Can a small set of band-power features per channel summarise a window
well enough to feed downstream ML?
"""

# sphinx_gallery_thumbnail_path = '_static/thumbs/plot_40_first_features.png'

# %% [markdown]
# Learning objectives
# -------------------
# - Compute per-channel band power for theta, alpha, beta, and gamma on a windowed dataset with :func:`eegdash.features.extract_features`.
# - Convert the tidy feature DataFrame to a ``(n_windows, n_bands, n_channels)`` tensor that keeps the band and channel axes separate.
# - Identify the channels that carry the alpha contrast from the per-channel ``closed - open`` log-power difference.
# - Save the feature table to parquet so plot_42 can reload it without recomputing.
# - Find the most common slip (passing a non-callable feature value) and explain how to recover from it.
#
# Requirements
# ------------
# - About 30 s on CPU. No GPU. No network on this run (the data is
#   synthesised offline so the tutorial is reproducible without
#   touching NEMAR; Delorme et al. 2022).
# - Prerequisite:
#   :doc:`/auto_examples/tutorials/10_core_workflow/plot_10_preprocess_and_window`
#   for the windowing recipe; the live HBN ``ds005514`` numbers are in
#   :doc:`/auto_examples/tutorials/30_resting_state/plot_30_eyes_open_closed`.
# - Concept page: :doc:`/concepts/features_vs_deep_learning`.

# %%
# Setup. Seed (E3.21) and a parametrised cache directory (E3.24) keep the
# tutorial reproducible and the output table inside ``cache_dir``. Cisotto
# & Chicco 2024 frame both as Tip 4 / Tip 5 of clinical-EEG good practice.
import os
from functools import partial
from pathlib import Path

import matplotlib.pyplot as plt
import mne
import numpy as np
import pandas as pd
from braindecode.datasets import BaseConcatDataset, RawDataset
from braindecode.preprocessing import create_fixed_length_windows

import eegdash
from eegdash.features import (
    FeatureExtractor,
    extract_features,
    signal_root_mean_square,
    signal_variance,
    spectral_bands_power,
    spectral_preprocessor,
    univariate_feature,
)
from eegdash.viz import use_eegdash_style

use_eegdash_style()
mne.set_log_level("ERROR")
SEED = 42
np.random.seed(SEED)
cache_dir = Path(os.environ.get("EEGDASH_CACHE_DIR", Path.cwd() / "eegdash_cache"))
cache_dir.mkdir(parents=True, exist_ok=True)
print(f"eegdash {eegdash.__version__}; cache_dir={cache_dir}")

# %% [markdown]
# Concept: from windows to a feature matrix
# -----------------------------------------
# Plot_30 showed that closing the eyes releases parieto-occipital alpha
# power :cite:`klimesch2012alpha`. The natural follow-up is to summarise every
# window with a few numbers per channel and stack the result into a
# tensor a learner can consume.
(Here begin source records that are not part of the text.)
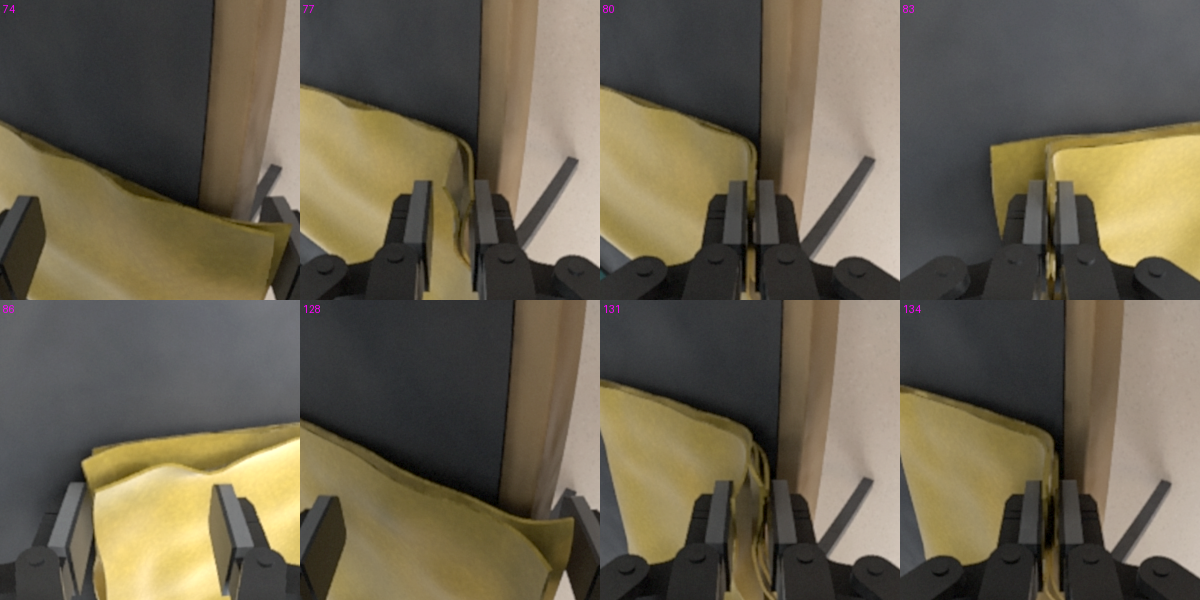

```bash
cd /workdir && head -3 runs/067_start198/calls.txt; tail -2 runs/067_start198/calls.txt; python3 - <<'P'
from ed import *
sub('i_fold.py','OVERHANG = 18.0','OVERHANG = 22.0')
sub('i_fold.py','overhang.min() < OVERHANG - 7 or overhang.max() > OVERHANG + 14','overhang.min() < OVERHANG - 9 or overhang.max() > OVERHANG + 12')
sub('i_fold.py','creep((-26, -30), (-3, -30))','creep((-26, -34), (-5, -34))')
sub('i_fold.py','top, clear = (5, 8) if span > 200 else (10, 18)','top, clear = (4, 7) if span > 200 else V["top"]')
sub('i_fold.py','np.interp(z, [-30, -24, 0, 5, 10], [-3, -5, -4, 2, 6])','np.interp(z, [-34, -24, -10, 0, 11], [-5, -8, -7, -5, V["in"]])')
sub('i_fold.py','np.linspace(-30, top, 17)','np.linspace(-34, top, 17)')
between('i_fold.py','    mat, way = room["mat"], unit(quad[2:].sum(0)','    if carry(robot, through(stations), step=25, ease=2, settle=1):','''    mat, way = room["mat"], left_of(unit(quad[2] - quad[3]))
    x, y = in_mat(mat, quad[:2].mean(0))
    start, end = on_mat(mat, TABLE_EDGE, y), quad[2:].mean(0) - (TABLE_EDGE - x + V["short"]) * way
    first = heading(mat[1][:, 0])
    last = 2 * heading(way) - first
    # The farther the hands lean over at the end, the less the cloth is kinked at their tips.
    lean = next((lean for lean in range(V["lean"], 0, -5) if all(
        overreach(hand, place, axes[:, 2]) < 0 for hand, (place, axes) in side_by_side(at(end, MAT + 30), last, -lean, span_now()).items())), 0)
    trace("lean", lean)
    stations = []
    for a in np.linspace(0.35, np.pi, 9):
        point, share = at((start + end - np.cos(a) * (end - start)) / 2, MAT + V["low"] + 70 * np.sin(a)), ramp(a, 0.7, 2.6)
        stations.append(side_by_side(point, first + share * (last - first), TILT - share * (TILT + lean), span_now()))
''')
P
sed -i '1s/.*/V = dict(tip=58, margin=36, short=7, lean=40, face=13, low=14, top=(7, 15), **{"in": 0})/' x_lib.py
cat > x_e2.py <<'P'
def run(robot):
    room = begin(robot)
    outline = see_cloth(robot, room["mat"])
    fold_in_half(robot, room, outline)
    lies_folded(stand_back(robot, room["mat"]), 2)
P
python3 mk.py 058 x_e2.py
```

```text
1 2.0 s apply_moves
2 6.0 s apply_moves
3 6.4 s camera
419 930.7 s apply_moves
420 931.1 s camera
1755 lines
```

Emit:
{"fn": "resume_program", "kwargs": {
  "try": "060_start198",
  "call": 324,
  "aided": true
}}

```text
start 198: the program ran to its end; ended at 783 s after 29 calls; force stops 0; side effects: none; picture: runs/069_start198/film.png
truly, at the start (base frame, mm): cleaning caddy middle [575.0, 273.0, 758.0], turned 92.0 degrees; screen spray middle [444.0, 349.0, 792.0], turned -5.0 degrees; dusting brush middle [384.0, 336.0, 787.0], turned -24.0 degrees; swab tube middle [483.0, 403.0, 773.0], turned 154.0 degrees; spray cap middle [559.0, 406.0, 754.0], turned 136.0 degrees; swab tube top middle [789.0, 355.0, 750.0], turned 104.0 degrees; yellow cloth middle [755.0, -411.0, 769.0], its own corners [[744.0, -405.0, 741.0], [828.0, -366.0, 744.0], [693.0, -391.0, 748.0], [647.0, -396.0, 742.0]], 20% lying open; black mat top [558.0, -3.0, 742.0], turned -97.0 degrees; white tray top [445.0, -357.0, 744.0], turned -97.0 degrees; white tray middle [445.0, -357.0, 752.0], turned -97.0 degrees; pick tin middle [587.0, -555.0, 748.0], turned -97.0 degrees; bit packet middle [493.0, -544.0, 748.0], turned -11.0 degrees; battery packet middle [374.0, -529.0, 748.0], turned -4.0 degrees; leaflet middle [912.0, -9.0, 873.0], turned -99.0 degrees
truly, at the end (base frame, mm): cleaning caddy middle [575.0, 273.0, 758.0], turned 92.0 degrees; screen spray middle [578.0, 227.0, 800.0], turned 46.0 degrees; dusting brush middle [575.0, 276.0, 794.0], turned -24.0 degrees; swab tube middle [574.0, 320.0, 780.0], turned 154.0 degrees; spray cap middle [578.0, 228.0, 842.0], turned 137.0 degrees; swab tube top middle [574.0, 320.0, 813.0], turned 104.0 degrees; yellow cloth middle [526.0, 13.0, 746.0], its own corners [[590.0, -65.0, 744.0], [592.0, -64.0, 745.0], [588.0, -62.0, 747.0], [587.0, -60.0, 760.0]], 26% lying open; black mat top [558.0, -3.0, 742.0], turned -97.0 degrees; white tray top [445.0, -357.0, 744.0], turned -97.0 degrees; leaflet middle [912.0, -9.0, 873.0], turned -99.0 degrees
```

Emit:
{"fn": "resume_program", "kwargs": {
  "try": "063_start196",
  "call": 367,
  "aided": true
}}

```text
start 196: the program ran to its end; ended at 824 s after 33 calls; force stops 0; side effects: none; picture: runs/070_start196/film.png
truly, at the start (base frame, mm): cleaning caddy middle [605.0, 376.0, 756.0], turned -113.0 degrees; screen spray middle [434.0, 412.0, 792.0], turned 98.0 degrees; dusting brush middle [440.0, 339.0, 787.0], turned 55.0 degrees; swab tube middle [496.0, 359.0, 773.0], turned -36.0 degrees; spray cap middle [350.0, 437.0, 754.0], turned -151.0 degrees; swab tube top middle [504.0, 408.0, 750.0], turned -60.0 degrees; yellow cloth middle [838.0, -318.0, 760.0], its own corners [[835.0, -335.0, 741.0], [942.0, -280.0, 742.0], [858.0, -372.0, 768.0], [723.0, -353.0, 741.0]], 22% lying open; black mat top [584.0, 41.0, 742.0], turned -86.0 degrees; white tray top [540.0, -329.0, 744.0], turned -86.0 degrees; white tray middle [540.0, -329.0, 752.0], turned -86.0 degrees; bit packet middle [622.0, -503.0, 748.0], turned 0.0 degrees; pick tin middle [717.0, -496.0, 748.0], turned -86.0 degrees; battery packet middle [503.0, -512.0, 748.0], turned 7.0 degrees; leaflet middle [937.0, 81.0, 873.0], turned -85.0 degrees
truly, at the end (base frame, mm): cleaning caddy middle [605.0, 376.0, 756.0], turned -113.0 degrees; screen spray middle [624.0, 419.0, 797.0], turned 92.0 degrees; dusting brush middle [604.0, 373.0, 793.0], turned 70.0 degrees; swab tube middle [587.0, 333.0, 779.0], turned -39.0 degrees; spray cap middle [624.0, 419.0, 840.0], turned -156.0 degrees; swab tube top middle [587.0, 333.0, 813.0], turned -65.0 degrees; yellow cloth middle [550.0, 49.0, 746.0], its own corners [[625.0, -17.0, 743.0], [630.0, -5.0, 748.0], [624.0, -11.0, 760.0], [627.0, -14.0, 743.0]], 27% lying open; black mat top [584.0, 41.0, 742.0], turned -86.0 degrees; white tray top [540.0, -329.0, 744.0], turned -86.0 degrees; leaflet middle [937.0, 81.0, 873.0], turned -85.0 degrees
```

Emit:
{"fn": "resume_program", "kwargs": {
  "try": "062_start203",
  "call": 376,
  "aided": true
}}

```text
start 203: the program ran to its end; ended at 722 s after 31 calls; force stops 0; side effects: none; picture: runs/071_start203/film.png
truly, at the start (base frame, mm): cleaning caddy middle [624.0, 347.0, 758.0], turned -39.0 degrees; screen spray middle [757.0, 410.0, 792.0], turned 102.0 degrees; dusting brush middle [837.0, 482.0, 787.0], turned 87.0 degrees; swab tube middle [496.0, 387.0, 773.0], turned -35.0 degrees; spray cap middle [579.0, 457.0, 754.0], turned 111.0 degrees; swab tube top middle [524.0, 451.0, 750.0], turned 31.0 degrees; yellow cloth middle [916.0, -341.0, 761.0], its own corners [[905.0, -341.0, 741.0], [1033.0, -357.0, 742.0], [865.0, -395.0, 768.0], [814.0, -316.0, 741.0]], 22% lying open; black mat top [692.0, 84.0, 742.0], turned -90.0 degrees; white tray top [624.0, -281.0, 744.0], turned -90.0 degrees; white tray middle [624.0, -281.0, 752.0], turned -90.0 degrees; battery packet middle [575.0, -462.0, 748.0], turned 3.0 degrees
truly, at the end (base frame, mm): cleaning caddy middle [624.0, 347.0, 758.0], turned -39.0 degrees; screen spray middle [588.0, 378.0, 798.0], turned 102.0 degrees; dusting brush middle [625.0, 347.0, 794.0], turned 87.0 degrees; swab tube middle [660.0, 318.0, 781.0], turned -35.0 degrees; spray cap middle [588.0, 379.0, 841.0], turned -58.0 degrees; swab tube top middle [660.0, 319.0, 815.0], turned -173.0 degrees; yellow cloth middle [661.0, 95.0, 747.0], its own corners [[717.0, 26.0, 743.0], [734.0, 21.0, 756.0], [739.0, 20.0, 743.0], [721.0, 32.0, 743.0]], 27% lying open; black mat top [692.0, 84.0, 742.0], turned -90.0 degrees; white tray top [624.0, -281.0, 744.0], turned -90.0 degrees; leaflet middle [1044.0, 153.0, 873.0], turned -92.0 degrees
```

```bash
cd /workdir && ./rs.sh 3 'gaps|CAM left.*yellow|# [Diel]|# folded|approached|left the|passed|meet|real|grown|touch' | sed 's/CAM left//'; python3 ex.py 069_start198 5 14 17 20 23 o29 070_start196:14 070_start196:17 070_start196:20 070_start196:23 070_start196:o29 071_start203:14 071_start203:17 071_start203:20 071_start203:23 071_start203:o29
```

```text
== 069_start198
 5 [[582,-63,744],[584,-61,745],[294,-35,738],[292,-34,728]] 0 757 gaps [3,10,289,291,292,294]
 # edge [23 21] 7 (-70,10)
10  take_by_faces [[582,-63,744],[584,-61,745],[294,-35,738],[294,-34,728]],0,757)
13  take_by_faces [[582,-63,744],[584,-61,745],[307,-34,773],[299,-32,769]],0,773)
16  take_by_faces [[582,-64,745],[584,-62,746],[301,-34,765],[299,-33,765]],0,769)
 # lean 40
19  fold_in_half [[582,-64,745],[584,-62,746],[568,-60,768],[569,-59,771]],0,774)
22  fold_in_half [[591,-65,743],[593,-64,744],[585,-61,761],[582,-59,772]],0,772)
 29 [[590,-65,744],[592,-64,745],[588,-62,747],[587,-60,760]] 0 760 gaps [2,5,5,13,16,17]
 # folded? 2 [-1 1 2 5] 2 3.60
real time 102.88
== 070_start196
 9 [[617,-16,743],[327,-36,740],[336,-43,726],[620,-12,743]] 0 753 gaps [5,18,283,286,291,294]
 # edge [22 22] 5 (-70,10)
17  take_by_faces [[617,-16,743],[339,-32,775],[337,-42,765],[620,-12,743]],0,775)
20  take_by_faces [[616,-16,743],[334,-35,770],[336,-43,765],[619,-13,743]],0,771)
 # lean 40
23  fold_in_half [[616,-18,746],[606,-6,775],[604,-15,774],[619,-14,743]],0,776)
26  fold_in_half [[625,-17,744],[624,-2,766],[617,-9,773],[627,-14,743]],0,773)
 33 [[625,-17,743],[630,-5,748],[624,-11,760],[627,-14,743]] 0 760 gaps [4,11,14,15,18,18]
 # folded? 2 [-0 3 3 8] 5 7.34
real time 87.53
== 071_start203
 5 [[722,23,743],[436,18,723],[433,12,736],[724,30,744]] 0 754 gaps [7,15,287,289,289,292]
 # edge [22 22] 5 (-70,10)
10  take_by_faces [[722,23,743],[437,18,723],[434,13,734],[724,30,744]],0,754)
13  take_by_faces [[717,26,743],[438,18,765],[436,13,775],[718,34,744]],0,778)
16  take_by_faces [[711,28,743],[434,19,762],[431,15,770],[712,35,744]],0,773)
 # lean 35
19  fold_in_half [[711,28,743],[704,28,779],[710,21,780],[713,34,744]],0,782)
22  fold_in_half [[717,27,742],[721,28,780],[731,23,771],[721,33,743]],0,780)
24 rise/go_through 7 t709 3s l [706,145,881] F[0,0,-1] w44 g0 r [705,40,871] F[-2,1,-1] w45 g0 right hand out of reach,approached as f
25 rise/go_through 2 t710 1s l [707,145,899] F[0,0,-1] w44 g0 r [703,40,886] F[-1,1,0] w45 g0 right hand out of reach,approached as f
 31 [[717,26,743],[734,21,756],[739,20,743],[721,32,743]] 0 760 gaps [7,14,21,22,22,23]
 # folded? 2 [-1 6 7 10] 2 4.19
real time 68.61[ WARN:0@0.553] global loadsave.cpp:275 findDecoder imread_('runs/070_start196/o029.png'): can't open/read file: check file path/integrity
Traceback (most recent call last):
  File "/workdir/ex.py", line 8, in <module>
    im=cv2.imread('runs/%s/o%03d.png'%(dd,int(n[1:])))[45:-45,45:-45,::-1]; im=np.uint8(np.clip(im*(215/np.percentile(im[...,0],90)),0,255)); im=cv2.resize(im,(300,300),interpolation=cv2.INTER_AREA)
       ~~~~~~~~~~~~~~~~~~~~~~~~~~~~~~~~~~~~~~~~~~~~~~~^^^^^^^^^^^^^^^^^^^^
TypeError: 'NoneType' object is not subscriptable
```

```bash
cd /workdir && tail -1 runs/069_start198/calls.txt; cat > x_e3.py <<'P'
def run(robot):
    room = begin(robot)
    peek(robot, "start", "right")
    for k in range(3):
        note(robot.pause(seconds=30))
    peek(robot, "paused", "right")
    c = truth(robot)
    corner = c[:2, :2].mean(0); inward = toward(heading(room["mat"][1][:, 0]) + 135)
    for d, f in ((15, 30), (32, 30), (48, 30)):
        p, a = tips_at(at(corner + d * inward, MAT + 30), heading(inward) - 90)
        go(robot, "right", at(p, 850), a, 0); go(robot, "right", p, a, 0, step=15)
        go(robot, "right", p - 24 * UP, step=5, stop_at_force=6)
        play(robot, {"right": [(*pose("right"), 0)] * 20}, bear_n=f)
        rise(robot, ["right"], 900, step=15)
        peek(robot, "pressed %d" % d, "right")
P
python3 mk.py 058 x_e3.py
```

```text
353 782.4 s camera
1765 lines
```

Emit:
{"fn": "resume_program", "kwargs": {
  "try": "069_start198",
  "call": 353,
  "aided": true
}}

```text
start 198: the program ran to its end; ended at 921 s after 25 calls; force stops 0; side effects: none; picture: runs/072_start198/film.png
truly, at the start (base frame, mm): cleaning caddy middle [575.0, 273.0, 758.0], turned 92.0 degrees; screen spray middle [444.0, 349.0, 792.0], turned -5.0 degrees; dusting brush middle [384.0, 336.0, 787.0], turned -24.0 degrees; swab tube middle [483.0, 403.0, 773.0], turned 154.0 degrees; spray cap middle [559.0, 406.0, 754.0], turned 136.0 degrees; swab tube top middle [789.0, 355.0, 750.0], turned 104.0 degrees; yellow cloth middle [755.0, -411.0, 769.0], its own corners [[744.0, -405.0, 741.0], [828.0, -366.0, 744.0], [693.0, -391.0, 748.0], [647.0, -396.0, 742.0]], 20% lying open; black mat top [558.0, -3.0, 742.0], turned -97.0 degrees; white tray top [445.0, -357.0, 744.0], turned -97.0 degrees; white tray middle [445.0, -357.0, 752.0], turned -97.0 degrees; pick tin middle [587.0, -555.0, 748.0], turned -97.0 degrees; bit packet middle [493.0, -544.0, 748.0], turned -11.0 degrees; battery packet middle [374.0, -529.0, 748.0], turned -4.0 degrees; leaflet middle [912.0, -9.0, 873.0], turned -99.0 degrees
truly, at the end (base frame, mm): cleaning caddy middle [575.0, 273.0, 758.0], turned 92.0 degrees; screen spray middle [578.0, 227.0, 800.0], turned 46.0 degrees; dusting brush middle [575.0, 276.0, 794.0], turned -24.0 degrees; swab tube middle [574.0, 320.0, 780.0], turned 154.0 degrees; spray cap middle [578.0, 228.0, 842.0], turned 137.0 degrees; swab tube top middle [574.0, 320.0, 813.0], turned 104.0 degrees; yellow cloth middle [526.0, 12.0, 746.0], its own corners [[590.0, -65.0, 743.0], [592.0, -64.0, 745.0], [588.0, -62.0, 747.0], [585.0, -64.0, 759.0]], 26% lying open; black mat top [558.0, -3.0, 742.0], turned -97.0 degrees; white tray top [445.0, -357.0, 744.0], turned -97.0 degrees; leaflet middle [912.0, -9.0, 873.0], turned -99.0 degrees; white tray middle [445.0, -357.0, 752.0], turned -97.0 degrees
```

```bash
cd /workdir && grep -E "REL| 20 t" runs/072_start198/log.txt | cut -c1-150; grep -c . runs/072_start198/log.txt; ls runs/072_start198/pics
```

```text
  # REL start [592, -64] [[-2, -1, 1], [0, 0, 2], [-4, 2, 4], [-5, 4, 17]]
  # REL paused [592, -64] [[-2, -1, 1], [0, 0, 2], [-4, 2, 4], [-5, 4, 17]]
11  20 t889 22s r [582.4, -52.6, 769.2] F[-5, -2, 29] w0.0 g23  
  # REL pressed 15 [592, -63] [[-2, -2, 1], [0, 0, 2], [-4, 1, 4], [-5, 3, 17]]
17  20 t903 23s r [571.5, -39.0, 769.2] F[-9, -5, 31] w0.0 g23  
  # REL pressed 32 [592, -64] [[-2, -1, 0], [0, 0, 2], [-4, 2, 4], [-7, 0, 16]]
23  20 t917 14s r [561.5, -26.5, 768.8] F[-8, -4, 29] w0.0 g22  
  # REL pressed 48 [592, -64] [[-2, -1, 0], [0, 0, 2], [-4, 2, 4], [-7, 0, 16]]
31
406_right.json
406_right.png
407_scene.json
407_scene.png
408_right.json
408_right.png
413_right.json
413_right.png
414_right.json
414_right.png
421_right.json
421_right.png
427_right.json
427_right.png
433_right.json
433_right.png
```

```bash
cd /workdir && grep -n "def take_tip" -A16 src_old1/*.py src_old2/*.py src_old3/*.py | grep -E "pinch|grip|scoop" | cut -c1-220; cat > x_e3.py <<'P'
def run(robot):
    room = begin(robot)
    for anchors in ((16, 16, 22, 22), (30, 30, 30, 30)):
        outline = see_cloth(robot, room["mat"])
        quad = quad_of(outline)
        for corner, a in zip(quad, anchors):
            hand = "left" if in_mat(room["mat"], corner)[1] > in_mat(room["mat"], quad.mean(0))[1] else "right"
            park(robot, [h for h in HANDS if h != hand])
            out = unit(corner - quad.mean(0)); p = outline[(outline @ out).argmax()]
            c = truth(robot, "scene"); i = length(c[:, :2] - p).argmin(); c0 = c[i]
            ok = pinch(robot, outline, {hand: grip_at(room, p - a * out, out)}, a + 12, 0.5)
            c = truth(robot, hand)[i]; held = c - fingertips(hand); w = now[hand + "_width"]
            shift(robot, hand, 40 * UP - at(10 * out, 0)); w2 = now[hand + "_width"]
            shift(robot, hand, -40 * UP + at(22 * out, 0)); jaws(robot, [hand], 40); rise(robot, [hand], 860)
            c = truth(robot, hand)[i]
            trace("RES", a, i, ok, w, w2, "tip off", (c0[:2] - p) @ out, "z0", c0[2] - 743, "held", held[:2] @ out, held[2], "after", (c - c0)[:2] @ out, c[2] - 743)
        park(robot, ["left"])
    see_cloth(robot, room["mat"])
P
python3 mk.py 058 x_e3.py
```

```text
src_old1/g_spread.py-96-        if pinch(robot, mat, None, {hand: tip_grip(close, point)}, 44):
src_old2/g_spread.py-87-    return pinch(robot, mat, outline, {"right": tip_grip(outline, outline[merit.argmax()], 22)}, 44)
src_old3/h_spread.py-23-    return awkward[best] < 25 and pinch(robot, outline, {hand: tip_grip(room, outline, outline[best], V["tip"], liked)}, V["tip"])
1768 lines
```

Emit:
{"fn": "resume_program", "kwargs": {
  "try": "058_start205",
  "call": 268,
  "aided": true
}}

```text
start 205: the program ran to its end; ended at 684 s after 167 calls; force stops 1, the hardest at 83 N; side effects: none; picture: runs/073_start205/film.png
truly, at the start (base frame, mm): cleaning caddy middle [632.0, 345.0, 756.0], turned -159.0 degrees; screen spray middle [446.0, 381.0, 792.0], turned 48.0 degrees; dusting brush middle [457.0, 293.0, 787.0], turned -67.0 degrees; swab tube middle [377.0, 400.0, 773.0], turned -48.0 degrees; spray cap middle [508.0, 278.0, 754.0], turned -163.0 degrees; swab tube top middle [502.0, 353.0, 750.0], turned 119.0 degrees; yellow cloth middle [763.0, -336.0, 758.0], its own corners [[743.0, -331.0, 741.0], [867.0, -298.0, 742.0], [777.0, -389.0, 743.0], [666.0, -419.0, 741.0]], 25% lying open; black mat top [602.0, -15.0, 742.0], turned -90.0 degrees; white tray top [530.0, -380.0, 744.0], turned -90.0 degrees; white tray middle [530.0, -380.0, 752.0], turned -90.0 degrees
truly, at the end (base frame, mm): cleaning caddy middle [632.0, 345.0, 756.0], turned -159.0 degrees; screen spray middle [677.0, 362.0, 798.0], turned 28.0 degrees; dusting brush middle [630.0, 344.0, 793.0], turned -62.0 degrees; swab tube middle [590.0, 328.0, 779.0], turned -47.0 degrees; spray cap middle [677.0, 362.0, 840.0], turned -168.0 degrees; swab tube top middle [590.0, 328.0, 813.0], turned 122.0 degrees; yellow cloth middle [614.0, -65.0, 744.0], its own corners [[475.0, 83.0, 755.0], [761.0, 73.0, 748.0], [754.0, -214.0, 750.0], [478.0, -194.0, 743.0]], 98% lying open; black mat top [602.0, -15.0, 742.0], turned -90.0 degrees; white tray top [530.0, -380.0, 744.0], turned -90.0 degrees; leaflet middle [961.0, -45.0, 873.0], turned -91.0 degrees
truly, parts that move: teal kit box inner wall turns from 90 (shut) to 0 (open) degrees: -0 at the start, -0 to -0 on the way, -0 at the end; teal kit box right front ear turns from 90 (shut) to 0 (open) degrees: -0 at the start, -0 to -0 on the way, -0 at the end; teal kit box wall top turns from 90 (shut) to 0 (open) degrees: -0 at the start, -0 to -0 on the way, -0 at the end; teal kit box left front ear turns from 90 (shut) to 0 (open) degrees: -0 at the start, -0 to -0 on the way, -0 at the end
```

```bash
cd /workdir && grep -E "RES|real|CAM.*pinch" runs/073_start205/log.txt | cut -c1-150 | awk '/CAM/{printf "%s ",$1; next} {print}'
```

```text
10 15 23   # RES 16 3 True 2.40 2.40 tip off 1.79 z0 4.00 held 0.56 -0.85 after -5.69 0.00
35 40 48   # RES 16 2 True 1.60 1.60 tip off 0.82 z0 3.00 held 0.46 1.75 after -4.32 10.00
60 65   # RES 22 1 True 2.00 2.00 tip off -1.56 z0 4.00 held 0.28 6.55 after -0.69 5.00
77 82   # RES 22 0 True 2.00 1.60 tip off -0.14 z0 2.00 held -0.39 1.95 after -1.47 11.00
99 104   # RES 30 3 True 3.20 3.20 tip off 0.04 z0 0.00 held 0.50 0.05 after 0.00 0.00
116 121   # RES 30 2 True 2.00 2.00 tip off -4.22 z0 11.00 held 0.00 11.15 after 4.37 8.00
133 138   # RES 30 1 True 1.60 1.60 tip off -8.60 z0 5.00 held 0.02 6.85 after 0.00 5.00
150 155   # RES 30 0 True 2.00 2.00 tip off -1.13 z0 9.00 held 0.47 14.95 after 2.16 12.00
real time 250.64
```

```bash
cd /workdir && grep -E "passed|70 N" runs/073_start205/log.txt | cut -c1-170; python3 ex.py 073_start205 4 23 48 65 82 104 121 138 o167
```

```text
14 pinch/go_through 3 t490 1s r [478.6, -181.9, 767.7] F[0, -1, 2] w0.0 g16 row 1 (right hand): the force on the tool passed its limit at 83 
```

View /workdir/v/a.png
Three shapes carry the story:
#
# .. code-block:: text
#
#     WindowsDataset            tidy DataFrame             feature tensor
#     (windows, ch, samples)    (n_windows rows;           (n_windows,
#                                  one column per             n_bands,
#                                  feature x channel)         n_channels)
#     +------------------+      +-----------------+       +-----------------+
#     | window 0  (X, y) |      | theta_E01 ...   |       | theta -> [...]  |
#     | window 1  (X, y) |  ->  | alpha_E01 ...   |  ->   | alpha -> [...]  |
#     | ...              |      | beta_E01  ...   |       | beta  -> [...]  |
#     | window N  (X, y) |      | gamma_E01 ...   |       | gamma -> [...]  |
#     +------------------+      +-----------------+       +-----------------+
#       __getitem__              extract_features            reshape per band
#       returns one window        runs Welch + integrates    keeps band and
#                                 each band per channel       channel separate
#
# Two design choices keep the recipe portable. The DataFrame is the
# format learners and dashboards consume; the band-aware tensor is the
# format every panel of the figure below was designed around.
#
# - **Welch psd_array_welch under the hood.** The spectral preprocessor
#   wraps :func:`mne.time_frequency.psd_array_welch` so the FFT runs once
#   per window; band integration is then a cheap broadcast over the
#   frequency axis (Welch 1967; Gramfort et al. 2013).
# - **Per-channel features.** ``spectral_bands_power`` returns one
#   number per ``(channel, band)`` pair. Column names embed the channel
#   id, so a learner can ``grep alpha_`` to pick out the alpha view, or
#   reshape into ``(n_windows, n_bands, n_channels)`` once.

# %% [markdown]
# Step 1. Reload (or mimic) the windows from plot_10
# ----------------------------------------------------
# In production you would reload the windows produced by plot_10 with
# :func:`braindecode.datautil.load_concat_dataset`. To stay offline and
# reproducible we synthesise two short HBN-style recordings at 128 Hz on
# a 24-channel parieto-occipital-leaning montage and inject a 10 Hz
# alpha oscillation into the eyes-closed recording :cite:`berger1929`. The
# 1-48 Hz FIR (firwin) band-pass below writes the pass-band into MNE's
# info; ``spectral_preprocessor`` reads it back later (Cisotto & Chicco
# 2024 Tip 4-5).

# %%
SFREQ = 128
WINDOW_S = 2.0
WINDOW_SAMPLES = int(WINDOW_S * SFREQ)
# 24 channels with the parieto-occipital pole first so the alpha bump
# lands on the channels Berger and Klimesch flagged.
CH_NAMES = ["O1", "Oz", "O2", "POz", "Pz", "P3", "P4", "P7", "P8"] + [
    f"E{i:02d}" for i in range(1, 16)
]
ALPHA_PEAK_CHANNELS = ("O1", "Oz", "O2", "POz", "Pz")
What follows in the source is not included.